Thursday, 15 September 2016

Literature, Form & Meaning

Great literature is simply language charged with meaning to the utmost possible degree.
- Ezra Pound

We all know why we value a newspaper or a textbook or an atlas, but why do we value a verbal work that doesn't give us the latest news or important information about business cycles or the names of the capitals of nations? About a thousand years ago a Japanese woman, Lady Murasaki, offered an answer in The Tale of Genji, a book often called the world’s first novel. During a discussion about reading fiction, one of the characters offers an opinion as to why a writer tells a story.

Again and again something in one’s own life, or in the life around one, will seem so important that one cannot bear to let it pass into oblivion. There must never come a time, the writer feels, when people do not know about this.

Literature is about human experiences, but the experiences embodied in literature are not simply the shapeless experiences-the chaotic passing scene – captured by a mindless, unselective camcorder. Poets, dramatists, storytellers find or impose a shape on scenes (for instance, the history of two lovers), giving readers things to value – written or spoken accounts that are memorable not only for their content but also for their form-the shape of the speeches, of the scenes, of the plots.  (In a little while, we will see that form and content are inseparable, but for the moment, we can talk about them separately.)

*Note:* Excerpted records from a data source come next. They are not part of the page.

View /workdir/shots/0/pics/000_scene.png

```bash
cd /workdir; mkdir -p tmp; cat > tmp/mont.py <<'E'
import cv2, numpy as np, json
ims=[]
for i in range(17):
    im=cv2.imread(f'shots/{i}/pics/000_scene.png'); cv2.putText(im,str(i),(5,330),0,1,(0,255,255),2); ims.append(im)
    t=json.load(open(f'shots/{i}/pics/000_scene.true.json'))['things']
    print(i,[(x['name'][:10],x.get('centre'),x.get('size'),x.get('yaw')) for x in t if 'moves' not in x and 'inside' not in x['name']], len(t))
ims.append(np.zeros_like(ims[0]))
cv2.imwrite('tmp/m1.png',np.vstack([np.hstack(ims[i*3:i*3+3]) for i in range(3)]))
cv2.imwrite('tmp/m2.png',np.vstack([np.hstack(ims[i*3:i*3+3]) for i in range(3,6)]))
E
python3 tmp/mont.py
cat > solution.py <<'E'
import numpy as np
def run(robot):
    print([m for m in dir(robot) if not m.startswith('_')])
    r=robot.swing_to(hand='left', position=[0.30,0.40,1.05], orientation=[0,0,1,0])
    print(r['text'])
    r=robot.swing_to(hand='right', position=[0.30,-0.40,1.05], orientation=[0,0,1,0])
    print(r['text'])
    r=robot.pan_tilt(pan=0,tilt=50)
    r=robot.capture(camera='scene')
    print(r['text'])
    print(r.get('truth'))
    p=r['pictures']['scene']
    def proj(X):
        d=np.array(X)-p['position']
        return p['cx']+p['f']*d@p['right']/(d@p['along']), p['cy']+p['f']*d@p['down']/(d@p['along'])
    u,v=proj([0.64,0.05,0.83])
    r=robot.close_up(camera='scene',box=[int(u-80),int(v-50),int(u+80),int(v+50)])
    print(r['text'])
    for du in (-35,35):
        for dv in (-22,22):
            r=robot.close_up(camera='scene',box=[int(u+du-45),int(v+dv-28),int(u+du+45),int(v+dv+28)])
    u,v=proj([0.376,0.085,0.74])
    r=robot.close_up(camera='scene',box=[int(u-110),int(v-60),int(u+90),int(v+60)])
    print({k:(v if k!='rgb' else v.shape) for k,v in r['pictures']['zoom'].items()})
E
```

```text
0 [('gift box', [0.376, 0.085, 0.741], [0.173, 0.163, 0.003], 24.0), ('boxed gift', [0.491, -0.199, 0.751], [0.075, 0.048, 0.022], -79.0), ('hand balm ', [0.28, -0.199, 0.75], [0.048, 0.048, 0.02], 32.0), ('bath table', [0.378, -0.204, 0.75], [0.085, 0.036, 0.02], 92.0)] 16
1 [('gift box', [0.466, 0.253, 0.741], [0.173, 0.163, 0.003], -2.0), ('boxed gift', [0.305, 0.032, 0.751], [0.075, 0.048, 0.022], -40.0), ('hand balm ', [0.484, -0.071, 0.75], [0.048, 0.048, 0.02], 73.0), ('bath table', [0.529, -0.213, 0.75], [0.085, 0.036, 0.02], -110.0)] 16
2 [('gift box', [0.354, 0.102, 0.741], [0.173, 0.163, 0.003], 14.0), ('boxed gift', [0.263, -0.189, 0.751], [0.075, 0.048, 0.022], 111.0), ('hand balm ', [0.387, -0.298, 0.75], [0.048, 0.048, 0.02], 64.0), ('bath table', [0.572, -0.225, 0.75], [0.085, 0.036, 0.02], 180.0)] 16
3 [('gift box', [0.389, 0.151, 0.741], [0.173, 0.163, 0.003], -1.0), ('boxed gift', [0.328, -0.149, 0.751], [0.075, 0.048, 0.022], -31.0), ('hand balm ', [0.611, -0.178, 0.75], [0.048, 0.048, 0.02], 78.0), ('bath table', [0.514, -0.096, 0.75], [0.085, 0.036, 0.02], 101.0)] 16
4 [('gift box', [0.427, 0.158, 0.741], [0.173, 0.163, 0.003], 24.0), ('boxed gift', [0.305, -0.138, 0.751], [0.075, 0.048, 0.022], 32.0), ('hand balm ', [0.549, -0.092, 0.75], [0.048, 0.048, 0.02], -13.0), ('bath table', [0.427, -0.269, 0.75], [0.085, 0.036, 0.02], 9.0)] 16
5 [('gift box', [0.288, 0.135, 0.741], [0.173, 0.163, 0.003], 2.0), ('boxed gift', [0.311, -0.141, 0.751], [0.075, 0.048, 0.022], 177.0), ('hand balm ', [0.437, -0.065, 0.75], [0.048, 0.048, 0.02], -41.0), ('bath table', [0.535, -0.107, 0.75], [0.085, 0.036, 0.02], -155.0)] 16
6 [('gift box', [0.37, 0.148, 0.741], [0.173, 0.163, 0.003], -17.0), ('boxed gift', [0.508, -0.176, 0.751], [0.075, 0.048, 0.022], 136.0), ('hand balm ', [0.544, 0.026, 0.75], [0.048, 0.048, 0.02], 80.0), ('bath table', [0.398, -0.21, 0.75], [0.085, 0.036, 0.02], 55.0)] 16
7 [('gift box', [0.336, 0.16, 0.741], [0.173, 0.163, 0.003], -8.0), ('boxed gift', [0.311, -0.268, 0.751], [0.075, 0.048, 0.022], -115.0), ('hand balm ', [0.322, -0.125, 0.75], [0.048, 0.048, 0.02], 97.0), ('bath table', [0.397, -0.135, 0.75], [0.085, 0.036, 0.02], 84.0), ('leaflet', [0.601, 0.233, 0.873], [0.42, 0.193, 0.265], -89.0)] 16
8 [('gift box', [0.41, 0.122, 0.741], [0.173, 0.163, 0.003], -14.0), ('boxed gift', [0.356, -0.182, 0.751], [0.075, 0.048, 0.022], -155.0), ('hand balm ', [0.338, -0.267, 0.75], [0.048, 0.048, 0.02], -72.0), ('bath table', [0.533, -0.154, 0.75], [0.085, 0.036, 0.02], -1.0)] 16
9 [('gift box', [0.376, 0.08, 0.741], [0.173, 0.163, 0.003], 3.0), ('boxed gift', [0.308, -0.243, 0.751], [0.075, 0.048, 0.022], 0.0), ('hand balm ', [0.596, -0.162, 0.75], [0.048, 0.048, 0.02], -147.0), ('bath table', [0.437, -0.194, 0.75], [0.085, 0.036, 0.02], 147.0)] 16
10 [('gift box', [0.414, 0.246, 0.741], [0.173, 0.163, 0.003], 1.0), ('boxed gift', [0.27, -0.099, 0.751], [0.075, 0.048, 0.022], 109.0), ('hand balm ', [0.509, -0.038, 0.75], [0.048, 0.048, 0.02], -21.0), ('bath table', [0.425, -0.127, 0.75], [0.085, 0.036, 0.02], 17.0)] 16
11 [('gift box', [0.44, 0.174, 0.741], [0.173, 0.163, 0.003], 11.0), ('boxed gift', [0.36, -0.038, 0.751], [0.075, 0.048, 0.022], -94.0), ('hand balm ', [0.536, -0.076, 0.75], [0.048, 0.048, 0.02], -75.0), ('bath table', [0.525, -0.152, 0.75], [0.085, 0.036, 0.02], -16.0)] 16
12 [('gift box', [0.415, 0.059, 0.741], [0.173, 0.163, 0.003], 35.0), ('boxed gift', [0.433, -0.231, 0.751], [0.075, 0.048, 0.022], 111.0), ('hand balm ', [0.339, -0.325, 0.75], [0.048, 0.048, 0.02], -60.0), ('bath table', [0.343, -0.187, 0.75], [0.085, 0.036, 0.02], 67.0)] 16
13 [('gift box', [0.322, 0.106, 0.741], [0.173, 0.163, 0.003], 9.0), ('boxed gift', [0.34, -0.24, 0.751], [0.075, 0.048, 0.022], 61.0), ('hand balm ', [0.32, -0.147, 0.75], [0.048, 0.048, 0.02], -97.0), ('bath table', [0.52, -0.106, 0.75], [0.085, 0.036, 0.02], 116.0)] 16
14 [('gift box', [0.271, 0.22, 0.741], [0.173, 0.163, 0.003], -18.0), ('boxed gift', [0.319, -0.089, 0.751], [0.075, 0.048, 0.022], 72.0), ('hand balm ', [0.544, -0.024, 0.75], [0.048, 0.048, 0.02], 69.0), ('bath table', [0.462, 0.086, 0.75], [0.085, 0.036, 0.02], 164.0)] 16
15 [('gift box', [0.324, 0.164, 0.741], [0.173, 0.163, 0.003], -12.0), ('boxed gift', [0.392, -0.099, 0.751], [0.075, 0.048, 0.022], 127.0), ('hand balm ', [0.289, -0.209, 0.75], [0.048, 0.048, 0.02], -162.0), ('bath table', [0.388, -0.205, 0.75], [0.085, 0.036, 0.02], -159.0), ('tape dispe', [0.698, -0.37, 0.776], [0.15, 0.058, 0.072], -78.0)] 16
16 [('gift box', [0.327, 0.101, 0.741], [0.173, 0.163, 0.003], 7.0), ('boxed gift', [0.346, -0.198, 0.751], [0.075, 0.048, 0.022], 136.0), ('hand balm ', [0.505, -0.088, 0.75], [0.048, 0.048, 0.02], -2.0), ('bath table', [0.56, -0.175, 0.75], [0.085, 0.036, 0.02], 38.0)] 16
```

Ezra Pound said that ‘literature is news that stays news’. Now, ‘John loves Mary’ written on a wall, or on the front page of a newspaper, is news, but it is not news that stays news. It may be of momentary interest to the friends of John and Mary, but it’s not much more than simple information, and there is no particular reason to value it.

Literature is something else. The Johns and Marys in poems, plays, and stories – even though they usually are fairly ordinary individuals, in many ways often rather like us – somehow become significant as we perceive them through the writer’s eye and ear. The writer selects what is essential, and makes us care about the characters. Their doings stay in our minds.

 To say that their doings stay in our minds is not to deny that works of literature show signs of being the products of particular ages and environments. It is only to say that these works are not exclusively about those ages and environments; they speak to later readers. The love affairs that we read about in the newspaper are of little or no interest a day later, but the love of Romeo and Juliet, with its joys and sorrows, has interested people for 400 years. Those who know the play may feel, with Lady Murasaki’s spokesman, that there must never come a time when these things are not known. It should be mentioned too, that readers find, on rereading a work, that the works are still of great interest but often for new reasons. That is, when as adolescents we read Romeo and Juliet we may value it for certain reasons, and when in maturity we reread it we may see it differently and value it for new reasons. It is news that remains news.

As the example of Romeo and Juliet indicates, literature need not be rooted in historical fact. Although guides in Verona find it profitable to point out Juliet’s house, the play is not based on historical characters. Literature is about life, but it may be fictional, dealing with invented characters. In fact, almost all of the characters in literature are imaginary – although they seem real.

One reason that literary works endure (whether they show us what we are or what we long for) is that their form makes their content memorable. Because this discussion of literature is brief, we will illustrate the point by looking at one of the briefest literary forms, the proverb. (Our definition of literature is not limited to the grand forms of the novel, tragedy, and so on. It is wide enough, and democratic enough, to include brief, popular, spoken texts.) Consider this statement -

A rolling stone gathers no moss.

Now let’s compare it with a paraphrase (a restatement, a translation into other words):

If a stone is always moving around, vegetation won’t have a chance to grow on it.

What makes the original version more powerful, more memorable? Surely much of the answer is that the original is more concrete and its form is more shapely. At the risk of being heavy-handed, we can analyse the shapeliness thus: Stone and moss (the two nouns in the sentence) each contain one syllable; rolling and gathers (the two words of motion) each contain two syllables, each with the accent on the first of the two syllables. Notice, too, the nice contrast between stone (hard) and moss (soft).

The reader probably feels this shapeliness unconsciously, rather than perceives it consciously. That is, these connections become apparent when one starts to analyse, but the literary work can make its effect on a reader even before the reader analyses. As T. S. Eliot said in his essay on Dante (1929), ‘Genuine poetry can communicate before it is understood.’ Indeed, our first reading of a work, when we are all eyes and ears (and the mind is highly receptive rather than sifting for evidence), is sometimes the most important reading. Experience proves that we can feel the effects of a work without yet understanding how the effects are achieved.